The Roman art of relaxation

This fresco from Pompeii shows how residents 2000 years ago sought to bring the beauty of the...
This fresco from Pompeii shows how residents 2000 years ago sought to bring the beauty of the outdoors into their homes and vice versa. Photo from 'The Washington Post'.
"Pompeii and the Roman Villa", an exhibition at the National Gallery of Art, Washington, inspires Adrian Higgins of The Washington Post.

The mural is about 2000 years old, but its flowers look as fresh as a daisy.

The fresco was excavated from a townhouse in Pompeii and depicts a typical garden in the doomed Roman city in the shadow of Mount Vesuvius.

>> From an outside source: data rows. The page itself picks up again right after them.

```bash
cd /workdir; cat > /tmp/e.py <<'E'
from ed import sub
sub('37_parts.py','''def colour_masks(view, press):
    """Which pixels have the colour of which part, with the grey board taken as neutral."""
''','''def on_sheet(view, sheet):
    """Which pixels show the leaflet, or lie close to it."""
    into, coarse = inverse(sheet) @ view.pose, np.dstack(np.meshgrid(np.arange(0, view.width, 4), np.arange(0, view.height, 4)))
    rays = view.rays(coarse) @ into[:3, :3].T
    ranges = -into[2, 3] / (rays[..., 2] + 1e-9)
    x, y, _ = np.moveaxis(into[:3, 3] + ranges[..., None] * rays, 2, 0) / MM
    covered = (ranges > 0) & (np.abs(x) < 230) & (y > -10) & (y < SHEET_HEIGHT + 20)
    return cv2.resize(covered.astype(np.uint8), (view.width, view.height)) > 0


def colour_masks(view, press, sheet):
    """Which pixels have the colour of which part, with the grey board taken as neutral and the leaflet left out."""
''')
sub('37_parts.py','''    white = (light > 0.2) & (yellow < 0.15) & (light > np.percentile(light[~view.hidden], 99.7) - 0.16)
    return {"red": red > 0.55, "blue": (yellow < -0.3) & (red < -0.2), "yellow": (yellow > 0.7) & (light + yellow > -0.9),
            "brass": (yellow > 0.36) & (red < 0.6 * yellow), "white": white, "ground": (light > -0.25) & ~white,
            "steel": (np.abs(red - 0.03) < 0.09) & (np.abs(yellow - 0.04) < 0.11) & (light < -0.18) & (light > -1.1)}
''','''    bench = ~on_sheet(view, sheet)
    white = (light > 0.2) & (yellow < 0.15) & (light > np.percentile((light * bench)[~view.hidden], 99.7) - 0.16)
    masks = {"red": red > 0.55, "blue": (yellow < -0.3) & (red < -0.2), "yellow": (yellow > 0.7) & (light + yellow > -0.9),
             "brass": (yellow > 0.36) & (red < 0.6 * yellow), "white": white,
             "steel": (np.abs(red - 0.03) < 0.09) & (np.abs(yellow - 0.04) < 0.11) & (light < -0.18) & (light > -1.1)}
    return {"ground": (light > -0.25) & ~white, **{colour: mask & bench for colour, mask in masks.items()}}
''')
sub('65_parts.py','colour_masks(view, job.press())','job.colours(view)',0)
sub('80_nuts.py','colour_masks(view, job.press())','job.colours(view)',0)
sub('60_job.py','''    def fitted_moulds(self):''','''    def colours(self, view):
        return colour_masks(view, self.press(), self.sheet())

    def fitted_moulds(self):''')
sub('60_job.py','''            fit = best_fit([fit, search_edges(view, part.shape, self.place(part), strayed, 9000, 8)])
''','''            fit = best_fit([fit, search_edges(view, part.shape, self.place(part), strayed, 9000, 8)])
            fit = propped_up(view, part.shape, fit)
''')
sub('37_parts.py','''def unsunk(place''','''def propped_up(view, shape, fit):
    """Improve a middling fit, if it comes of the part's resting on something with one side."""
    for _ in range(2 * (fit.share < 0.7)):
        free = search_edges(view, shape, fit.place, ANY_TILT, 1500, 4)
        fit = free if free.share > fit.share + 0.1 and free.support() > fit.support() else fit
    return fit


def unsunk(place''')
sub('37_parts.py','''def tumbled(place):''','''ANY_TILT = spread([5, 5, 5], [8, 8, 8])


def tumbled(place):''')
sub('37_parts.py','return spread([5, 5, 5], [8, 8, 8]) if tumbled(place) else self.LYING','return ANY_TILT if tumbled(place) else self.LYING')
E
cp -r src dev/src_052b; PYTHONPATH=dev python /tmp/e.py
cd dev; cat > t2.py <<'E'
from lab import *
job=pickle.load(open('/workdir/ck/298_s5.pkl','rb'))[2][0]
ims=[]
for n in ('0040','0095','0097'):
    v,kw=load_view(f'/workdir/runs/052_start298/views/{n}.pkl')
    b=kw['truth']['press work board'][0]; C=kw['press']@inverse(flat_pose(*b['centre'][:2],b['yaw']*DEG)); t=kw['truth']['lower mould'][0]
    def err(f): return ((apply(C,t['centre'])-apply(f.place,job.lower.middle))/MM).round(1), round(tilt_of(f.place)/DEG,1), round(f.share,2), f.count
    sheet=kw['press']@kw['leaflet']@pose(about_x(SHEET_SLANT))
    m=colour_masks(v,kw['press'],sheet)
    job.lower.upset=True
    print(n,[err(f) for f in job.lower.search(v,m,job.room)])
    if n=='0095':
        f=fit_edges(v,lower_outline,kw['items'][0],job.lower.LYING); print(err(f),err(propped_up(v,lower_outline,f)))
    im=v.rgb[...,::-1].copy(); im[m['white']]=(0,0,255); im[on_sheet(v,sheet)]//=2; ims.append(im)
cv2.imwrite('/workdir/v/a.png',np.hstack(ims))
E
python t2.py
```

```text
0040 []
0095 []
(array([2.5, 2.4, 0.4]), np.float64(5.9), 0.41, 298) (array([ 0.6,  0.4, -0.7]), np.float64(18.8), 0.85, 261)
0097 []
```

We see exotic palms and native viburnums, a bubbling birdbath, garden statuary and trees full of various bird species.

In short, it's a depiction of a garden that we would immediately recognise and feel comfortable in.

Aided by the Mediterranean climate, Pompeians built city houses that brought the outdoors in and the indoors out, and they cherished their little gardens.

No wonder students of landscape architecture still study how they did it. But the form was more than just for function.

For the residents, the seamless home and garden was essentially an elaborate stage where they practised the gracious art of otium, or cultured relaxation.

"Maybe it's a forgotten art," said Carol Mattusch, guest curator of "Pompeii and the Roman Villa", an exhibition at the National Gallery of Art, Washington.

Perhaps we can revive it, for the show offers more than a look at la dolce vita before Vesuvius erupted in AD79.

It provides clues to extracting more pleasure from our own gardens.

An area first settled by the Greeks, Pompeii, Herculaneum and the other seaside towns became especially fashionable when the Roman aristocracy, including emperors, built large villas overlooking the Bay of Naples.

Pompeii became a thriving and fashionable city filled with an urban elite that may not have had the riches to build large villas but emulated the sweet life in the big houses.

The garden fresco comes from one of the more opulent, multi-storey townhouses in Pompeii, known today as the House of the Golden Bracelet.

It was one of three similarly themed wall paintings in the living room, which faced a real garden with a fountain, a pool and a pergola.

The adjoining room, the dining room, also has garden paintings and a view of the garden.

Dining rooms were called tricliniums because they contained three couches on which to recline, eat and admire the garden.

Typically, you would enter a house through a vestibule to an atrium, which was open to the sky and where rain would be channelled into a central decorative square basin called an impluvium.

The garden would be opposite the atrium, with a covered walkway around the edges, called a peristyle, whose walls would also have paintings.

Pompeii existed before the globalisation of horticulture, and these ancient Romans would not have known an azalea or a flowering dogwood tree.

But they still had a rich palette of plants from all corners of the Mediterranean and beyond.

The fresco from the House of the Golden Bracelet reveals oleander, myrtle, rose, quince and pine, as well as the strawberry tree, a handsome ornamental with smooth, mahogany-red bark.

The image also brings alive the date palm, laurel, poppy, viburnum, bindweed and other plants.

The variety of flora shown is amazing.

So why you would also need artisans to paint murals of the same plants might seem odd, but it was part of heightening the effect and blurring the lines between real and imagined.

The arrival of water, with the construction of a vast aqueduct from the north, transformed the gardens here in the decades before the eruption.

Through a network of lead pipes, Pompeians had pressurised running water, and they went to town with fountains, waterfalls, canals, fishponds and garden statuary.

The exhibition contains a charming bronze angler from the House of the Little Fountain.

In addition to all the plumbed pieces, these gardens were full of statuary, some almost cluttered with small pieces.

Herms were carved posts rising to waist height that were capped with heads of gods and satyrs. The fresco shows two herms whose heads are topped with plaques.

Every scene or figure told a story. Otium may have been the opposite of negotium (business), but this leisure was work.

The statuary of mythic heroes, mischievous satyrs or Greek philosophers spurred intellectual discussions with guests and served as ways to show off art.

"And have a beautiful garden," Mattusch said, "listening to the birds and water. Imagine. This is a lifestyle to which we all secretly aspire, but do we know how to get there?"

Well, I've got my resolution sorted out for 2009. A lot more otium in the garden.